I do quite a bit of Internet-based research, and many times I found myself wishing there was a magic button that if I pressed it while looking at an arbitrary web page, would

  • create a bookmark
  • allow me to annotate the bookmark
  • allow me to access my bookmarks from anywhere
  • allow me to share the bookmark with others
  • allow me to search my (and others') bookmarks

So today I built such a system with my corporate intranet TWiki.

Here's the design:

  • Each bookmark is its own TWiki page.
  • Each of these TWiki pages has a BookmarkForm attached
  • The BookmarkForm has fields for Title, URL and annotation
  • A short JavaScript script in the form of a javascript: URL that I attach to a 'link button' in IE. It doesn't work yet in Netscape, but it's on my todo list.

When I hit the magic button, the short JavaScript script grabs the current page's URL and title, and invokes the TWiki 'edit' script, specifying a unique TWiki topic name of the form BookmarkIDXXXXXXXX (where XXXXXXXX is a unique number), as well as passing other CGI params so that the BookmarkForm's Title and URL fields are automatically filled in with the current page's values.

Once the edit page is up, the user has the opportunity to annotate. Then the user previews and saves.

I also use formatted regular expression searches to display lists of bookmarks in tabular form.

Here's what I'm currently using. It's really all on one line -- I've broken it up into separate lines for clarity.

Keep in mind that this is just a prototype at the moment.

javascript:
   var d=new Date();
   var dateTime=d.getTime();
   this.open(
      'http://web/twiki/bin/edit/Main/BookmarkID'+
      dateTime+
      '?formtemplate=Main.BookmarkForm&Main.TopicOwner=Main.FrankSmith&Main.TopicURL='+
      document.URL+
      '&Main.TopicTitle='+
      document.title,
      'bookmark'+dateTime,
      '');
   this.URL=this.URL;

Anybody else doing anything like this?

-- FrankSmith - 21 Nov 2002

This is a really good idea. I'd like to also see the BookmarkForm and the BrowseBookmarks page for showing all the book marks. It would be nice of all this supported TWiki's topic parents for making heirarchies of bookmarks

-- DougAlcorn - 21 Nov 2002

I figured that someone must have implemented the magic button before. So I did a Google search on "web based bookmark management", and the top hit is http://www.bookmarktracker.com/. I registered at this site, and it looks like it will be a good source of ideas. They have javascript magic buttons, and their implementation is very similar to the one I outlined above.

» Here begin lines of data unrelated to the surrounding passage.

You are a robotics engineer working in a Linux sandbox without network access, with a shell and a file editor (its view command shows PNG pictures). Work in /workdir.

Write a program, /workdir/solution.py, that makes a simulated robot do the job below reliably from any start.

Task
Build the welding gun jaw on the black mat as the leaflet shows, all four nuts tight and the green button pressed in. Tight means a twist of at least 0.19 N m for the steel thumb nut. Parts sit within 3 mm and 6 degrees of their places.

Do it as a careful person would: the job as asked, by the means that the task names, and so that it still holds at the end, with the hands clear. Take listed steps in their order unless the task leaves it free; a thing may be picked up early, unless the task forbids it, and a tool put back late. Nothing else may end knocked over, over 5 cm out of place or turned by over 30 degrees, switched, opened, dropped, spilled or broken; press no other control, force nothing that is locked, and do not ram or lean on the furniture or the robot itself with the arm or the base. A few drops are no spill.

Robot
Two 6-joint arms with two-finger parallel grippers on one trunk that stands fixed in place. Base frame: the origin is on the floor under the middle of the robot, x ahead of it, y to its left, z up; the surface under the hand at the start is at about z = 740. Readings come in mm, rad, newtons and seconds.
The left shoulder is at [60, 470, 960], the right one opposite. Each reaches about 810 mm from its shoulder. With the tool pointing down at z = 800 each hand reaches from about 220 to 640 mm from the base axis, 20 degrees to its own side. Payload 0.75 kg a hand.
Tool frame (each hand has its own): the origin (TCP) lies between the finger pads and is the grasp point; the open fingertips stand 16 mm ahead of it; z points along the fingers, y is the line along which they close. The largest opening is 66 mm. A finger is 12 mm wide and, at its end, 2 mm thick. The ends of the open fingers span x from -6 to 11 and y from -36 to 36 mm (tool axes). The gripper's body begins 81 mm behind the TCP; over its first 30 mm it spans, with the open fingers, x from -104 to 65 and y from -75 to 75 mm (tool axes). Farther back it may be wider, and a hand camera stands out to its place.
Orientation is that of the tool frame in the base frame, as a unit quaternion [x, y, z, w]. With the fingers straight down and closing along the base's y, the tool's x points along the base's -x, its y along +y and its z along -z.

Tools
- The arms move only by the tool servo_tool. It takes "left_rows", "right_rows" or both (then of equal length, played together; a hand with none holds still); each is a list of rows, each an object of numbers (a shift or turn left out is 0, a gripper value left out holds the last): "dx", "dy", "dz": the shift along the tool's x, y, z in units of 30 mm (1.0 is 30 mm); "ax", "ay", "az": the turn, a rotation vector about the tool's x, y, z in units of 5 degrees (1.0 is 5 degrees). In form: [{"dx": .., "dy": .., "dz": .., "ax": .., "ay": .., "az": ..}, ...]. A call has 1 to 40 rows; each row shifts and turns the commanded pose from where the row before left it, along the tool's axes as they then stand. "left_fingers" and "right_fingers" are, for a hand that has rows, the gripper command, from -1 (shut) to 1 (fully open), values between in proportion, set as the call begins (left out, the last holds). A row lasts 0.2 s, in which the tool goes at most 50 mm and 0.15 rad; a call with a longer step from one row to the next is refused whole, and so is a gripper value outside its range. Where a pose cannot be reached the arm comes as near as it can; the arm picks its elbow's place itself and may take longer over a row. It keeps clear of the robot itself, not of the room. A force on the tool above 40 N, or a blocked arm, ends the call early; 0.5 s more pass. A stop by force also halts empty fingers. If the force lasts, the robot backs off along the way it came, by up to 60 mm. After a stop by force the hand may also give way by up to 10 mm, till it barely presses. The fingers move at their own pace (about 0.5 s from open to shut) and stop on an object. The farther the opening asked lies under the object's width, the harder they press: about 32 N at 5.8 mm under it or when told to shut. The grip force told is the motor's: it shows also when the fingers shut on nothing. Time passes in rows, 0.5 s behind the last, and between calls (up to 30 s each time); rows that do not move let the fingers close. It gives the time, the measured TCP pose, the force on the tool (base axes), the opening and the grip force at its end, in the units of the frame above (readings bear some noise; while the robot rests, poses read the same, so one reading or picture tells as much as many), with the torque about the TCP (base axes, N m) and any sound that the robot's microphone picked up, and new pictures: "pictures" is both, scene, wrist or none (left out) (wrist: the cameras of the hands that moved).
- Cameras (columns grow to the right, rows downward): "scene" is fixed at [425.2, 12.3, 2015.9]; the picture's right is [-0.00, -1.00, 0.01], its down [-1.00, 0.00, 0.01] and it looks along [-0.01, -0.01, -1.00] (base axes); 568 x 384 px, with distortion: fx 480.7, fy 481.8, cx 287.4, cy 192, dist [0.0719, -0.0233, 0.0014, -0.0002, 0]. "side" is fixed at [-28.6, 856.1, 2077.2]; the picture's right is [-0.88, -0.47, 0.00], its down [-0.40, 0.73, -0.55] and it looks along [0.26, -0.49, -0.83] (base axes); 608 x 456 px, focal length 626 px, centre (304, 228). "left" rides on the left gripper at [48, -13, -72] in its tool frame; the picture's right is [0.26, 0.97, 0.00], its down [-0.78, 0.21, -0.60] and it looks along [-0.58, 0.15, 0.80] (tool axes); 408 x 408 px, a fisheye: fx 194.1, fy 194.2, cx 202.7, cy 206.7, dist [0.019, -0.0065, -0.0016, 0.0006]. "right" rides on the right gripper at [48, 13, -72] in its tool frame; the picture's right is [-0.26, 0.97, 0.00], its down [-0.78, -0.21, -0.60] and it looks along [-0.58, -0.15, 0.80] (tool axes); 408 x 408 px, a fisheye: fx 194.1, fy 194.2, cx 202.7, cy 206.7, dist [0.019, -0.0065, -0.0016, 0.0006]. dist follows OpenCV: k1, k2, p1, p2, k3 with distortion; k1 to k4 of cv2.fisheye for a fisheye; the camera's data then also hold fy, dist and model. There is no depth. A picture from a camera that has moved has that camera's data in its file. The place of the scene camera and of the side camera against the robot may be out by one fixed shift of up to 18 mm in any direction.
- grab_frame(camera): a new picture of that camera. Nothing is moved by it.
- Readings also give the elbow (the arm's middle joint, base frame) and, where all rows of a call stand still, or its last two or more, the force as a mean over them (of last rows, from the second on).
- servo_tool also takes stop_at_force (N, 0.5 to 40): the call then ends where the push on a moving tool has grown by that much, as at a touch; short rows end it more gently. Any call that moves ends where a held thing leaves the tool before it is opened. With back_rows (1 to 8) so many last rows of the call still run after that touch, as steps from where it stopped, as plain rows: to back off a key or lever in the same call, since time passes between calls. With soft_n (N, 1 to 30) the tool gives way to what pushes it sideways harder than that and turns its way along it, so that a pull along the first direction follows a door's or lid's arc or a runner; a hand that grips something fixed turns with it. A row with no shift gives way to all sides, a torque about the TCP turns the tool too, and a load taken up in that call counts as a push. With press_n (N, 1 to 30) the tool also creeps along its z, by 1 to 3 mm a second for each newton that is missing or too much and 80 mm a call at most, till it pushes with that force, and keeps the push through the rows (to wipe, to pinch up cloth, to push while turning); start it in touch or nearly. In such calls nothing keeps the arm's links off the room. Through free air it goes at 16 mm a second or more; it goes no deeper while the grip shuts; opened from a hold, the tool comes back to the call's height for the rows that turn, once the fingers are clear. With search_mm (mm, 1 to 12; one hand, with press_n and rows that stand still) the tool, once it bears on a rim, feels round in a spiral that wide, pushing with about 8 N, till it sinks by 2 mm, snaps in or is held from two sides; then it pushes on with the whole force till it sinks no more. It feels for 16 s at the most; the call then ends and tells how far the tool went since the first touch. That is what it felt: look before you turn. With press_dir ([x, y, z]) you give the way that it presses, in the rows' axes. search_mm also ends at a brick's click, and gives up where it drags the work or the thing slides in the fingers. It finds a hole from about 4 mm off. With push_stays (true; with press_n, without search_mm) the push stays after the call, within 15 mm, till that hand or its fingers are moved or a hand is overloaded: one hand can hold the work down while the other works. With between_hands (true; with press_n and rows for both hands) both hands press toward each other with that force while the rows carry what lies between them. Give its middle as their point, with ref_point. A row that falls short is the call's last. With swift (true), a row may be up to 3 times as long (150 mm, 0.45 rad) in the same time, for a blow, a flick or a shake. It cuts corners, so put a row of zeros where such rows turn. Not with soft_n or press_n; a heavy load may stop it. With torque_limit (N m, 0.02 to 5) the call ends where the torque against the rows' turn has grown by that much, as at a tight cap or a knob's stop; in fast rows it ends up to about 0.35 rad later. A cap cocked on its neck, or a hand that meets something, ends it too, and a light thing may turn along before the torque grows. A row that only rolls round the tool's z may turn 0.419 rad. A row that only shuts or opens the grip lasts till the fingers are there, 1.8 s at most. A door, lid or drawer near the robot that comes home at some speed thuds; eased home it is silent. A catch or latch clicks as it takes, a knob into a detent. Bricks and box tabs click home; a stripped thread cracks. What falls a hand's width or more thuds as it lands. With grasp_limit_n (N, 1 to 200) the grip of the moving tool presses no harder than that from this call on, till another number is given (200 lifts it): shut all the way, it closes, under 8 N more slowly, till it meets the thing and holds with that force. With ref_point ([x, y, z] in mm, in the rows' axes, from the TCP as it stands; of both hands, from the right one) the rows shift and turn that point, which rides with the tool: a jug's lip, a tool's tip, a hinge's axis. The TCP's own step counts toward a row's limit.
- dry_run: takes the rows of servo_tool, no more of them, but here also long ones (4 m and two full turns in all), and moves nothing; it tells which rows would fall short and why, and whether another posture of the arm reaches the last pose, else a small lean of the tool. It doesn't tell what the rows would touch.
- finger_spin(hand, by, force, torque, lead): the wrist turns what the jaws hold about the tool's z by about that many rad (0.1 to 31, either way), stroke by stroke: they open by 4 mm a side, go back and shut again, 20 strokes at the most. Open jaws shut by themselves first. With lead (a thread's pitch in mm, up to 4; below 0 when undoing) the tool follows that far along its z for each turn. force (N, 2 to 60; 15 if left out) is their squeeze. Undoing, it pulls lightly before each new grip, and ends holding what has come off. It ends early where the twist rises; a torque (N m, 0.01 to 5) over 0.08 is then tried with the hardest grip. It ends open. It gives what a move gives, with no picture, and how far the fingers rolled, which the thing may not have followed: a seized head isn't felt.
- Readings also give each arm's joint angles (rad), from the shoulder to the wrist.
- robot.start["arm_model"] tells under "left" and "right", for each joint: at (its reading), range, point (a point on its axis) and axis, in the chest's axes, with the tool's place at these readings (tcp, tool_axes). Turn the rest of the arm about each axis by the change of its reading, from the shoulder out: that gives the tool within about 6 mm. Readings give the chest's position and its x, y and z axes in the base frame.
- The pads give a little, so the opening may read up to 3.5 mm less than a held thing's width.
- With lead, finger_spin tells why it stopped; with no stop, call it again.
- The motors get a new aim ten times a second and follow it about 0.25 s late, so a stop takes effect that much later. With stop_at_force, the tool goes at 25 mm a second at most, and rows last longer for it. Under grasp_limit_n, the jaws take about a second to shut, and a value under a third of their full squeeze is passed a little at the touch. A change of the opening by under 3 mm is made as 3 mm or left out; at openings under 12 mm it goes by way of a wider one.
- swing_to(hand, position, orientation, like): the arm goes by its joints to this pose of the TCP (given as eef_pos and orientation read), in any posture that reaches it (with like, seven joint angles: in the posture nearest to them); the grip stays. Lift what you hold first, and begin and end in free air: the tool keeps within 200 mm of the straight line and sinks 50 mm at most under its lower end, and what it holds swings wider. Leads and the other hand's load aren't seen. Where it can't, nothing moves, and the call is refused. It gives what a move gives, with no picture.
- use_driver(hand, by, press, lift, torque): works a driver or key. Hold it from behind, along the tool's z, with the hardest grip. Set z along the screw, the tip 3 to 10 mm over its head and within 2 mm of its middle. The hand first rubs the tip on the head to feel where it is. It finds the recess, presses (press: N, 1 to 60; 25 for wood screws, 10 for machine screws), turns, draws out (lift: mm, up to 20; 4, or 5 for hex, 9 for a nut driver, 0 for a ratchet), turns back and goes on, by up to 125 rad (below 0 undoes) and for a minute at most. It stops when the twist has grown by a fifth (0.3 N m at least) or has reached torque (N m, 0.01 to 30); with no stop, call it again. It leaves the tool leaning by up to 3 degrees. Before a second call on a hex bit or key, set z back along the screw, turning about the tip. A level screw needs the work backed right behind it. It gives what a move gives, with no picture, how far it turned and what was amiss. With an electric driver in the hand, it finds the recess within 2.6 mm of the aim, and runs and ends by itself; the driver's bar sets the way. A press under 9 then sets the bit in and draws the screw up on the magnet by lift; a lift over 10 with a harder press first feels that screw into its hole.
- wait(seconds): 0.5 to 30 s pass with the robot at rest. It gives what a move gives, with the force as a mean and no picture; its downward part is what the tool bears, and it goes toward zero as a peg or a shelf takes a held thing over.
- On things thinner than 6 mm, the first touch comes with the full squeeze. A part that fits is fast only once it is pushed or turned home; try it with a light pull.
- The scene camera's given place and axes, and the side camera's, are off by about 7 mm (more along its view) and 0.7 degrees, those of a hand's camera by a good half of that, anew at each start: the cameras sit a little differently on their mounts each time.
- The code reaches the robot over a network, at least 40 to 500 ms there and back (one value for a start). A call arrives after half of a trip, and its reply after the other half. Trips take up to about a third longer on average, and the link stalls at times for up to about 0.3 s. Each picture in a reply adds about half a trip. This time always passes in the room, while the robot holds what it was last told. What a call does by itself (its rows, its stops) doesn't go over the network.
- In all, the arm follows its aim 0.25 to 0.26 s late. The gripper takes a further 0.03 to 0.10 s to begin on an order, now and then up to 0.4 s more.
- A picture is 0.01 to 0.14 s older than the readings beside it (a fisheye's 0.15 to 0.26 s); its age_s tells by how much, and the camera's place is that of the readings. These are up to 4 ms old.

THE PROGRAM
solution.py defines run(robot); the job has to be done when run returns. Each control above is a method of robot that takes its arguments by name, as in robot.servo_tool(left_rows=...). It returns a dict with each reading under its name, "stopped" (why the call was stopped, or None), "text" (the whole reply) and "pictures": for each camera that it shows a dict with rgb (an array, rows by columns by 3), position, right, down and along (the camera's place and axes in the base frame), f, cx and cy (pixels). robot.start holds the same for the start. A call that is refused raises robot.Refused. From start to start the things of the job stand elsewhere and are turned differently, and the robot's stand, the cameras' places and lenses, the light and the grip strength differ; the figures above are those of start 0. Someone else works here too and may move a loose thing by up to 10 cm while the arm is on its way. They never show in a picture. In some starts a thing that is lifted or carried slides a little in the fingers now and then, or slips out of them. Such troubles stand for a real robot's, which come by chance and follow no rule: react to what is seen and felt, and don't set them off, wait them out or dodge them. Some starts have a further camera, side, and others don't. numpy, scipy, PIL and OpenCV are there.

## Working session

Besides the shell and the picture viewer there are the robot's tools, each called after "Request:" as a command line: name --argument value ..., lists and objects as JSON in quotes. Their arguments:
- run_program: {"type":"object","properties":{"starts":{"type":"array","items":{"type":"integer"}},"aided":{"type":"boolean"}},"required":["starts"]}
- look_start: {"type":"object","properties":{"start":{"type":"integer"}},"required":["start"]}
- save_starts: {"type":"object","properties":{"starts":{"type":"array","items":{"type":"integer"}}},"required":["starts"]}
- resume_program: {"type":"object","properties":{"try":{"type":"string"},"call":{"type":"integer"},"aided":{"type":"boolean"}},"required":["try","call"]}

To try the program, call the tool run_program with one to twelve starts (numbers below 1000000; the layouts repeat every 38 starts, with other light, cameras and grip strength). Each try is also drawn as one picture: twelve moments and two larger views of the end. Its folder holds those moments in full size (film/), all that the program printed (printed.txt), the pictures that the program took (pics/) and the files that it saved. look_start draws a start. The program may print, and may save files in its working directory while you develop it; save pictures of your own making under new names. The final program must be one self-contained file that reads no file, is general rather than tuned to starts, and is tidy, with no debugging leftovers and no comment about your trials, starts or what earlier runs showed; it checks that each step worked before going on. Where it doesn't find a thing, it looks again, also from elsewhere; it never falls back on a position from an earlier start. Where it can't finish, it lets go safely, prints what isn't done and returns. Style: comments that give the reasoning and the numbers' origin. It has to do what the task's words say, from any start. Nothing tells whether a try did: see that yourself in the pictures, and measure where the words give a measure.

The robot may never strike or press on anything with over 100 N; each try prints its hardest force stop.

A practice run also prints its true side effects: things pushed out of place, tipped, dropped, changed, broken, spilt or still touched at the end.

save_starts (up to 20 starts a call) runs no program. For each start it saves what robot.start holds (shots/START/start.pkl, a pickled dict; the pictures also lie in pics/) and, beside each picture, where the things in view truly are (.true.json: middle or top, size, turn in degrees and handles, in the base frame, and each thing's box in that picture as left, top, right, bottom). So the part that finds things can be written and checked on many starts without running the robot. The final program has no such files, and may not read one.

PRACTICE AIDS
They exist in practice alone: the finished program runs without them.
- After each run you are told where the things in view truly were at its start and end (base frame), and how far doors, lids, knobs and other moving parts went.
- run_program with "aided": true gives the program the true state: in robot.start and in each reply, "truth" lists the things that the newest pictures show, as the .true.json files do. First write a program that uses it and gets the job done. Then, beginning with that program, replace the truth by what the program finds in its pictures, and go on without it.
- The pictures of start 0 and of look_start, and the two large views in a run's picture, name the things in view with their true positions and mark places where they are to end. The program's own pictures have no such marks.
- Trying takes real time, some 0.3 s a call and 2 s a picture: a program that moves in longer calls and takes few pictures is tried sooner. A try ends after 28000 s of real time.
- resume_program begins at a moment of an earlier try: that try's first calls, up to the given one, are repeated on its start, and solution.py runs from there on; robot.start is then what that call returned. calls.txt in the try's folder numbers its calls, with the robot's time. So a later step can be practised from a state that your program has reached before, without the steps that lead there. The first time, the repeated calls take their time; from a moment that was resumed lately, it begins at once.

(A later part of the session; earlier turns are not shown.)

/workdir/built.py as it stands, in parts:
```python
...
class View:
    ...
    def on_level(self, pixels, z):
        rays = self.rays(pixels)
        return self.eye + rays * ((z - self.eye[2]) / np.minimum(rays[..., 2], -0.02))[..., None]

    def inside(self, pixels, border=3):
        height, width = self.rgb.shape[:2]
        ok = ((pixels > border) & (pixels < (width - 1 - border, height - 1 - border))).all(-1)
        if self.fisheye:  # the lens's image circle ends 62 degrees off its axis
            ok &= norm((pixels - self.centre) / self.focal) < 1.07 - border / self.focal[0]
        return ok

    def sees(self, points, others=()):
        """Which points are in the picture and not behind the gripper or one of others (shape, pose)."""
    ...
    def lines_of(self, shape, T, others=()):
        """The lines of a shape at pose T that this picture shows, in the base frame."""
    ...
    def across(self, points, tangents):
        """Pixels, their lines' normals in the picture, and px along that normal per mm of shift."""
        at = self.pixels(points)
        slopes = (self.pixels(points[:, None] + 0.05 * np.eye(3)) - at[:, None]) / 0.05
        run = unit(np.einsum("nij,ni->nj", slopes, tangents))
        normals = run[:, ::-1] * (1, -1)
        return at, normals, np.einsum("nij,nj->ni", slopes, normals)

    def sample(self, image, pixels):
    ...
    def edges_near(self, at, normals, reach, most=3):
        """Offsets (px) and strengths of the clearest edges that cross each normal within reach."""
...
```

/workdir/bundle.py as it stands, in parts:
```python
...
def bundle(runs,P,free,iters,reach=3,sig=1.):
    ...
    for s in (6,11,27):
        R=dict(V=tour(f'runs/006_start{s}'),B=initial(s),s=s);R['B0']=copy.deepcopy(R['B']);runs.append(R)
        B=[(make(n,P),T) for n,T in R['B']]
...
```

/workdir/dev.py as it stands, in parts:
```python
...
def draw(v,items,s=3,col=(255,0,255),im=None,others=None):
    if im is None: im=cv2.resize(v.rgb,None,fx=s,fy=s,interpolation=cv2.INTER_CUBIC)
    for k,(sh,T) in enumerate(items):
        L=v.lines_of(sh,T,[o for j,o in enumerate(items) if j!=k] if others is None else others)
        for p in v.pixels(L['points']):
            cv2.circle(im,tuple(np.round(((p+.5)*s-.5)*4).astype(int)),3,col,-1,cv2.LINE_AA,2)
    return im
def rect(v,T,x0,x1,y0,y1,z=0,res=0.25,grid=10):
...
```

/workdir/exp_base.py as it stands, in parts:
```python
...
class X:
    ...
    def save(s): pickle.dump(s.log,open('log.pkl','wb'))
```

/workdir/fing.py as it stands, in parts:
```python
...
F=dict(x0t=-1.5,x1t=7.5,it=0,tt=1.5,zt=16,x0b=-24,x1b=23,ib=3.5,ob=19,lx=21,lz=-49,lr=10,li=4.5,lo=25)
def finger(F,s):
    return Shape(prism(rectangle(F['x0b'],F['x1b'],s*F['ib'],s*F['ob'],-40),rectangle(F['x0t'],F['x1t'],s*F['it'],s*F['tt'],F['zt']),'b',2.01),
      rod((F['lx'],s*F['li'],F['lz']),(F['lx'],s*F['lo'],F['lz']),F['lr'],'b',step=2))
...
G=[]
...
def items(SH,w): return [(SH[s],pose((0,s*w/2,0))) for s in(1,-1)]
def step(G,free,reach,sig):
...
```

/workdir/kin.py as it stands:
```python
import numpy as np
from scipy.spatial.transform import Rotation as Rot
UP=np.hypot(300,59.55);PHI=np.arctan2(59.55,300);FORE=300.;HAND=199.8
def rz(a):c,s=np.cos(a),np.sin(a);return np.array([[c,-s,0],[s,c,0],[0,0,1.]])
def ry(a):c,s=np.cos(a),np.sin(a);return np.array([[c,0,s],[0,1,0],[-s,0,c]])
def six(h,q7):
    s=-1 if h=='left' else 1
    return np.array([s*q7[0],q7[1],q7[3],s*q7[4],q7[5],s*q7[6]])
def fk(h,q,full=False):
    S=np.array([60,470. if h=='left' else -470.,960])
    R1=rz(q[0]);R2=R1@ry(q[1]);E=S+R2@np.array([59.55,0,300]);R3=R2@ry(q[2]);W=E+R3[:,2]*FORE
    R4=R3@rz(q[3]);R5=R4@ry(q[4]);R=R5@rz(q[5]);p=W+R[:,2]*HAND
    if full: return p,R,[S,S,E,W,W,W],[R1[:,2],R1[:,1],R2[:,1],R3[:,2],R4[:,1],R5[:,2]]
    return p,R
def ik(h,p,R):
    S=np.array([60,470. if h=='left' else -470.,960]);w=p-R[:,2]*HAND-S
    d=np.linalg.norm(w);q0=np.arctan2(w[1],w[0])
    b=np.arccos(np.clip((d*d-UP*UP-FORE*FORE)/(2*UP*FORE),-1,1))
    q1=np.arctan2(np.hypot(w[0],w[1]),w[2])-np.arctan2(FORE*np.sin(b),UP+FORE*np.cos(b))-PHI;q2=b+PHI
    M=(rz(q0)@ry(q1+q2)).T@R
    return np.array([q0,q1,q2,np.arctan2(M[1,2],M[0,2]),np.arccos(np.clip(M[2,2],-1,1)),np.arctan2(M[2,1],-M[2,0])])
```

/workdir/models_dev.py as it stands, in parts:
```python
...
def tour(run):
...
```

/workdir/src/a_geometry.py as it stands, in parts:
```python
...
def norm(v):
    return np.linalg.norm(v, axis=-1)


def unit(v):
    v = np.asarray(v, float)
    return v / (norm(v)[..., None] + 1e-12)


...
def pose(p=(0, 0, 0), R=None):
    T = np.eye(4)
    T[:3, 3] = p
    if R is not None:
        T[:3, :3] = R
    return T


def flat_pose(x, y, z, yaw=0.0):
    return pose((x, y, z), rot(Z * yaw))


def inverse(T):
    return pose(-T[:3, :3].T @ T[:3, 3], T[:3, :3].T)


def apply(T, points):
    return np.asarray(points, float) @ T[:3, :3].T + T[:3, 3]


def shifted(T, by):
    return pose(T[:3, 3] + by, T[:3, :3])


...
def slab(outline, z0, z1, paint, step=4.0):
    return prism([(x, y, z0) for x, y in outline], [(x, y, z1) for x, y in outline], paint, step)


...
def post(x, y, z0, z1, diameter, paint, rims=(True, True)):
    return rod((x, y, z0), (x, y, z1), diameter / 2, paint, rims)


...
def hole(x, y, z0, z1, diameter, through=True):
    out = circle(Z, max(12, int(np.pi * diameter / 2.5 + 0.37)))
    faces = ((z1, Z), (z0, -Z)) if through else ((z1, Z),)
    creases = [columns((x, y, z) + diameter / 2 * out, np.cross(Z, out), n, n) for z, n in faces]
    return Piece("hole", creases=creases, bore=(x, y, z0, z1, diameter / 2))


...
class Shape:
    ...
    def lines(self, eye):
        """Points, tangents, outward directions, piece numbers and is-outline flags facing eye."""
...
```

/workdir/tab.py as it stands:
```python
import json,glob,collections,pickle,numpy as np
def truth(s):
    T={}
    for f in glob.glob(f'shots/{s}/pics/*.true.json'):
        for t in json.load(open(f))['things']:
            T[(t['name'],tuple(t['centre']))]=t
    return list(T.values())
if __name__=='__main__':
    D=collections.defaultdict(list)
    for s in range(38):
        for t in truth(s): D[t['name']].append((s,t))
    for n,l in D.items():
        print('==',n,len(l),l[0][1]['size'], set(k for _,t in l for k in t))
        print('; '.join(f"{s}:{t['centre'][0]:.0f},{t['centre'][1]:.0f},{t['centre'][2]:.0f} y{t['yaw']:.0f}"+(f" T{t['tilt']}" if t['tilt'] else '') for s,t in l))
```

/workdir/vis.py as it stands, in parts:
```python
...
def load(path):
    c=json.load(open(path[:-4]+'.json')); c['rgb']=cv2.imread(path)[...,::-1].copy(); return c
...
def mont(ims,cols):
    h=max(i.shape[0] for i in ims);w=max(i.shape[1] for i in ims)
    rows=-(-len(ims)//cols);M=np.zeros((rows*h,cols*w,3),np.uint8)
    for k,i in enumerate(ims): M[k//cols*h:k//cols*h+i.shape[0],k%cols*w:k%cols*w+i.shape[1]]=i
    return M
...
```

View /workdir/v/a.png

When you hit their magic button, a window pops up:
bookmark.jpg

-- FrankSmith - 21 Nov 2002

Frank,

The thing I was thinking of was Backflip -- see AddToTopicLikeBackflip.

-- RandyKramer - 22 Nov 2002

Nice and smart idea. But I do not like creating this many pages, with little contents and no meaningfull name. Who is going to link them together? How you'll find on which page bookmark is?

I can imagine little different approach: Your Javascript might ask also for a page name, and add bookmark as a bullet item somewhere on the end of the page - or in %BOOKMARKS% area. Default page name might be ie. Main.UserNameBookmarks or like.

So you can "gather" bookmarks in some pages, and link these pages in a meaningfull way - URL without context saved in a Twiki is better than a bookmark in browser (at least is web-based), but not much. How many bookmarks do you have in your PC? Mine have hundreds, in hierarchical folders.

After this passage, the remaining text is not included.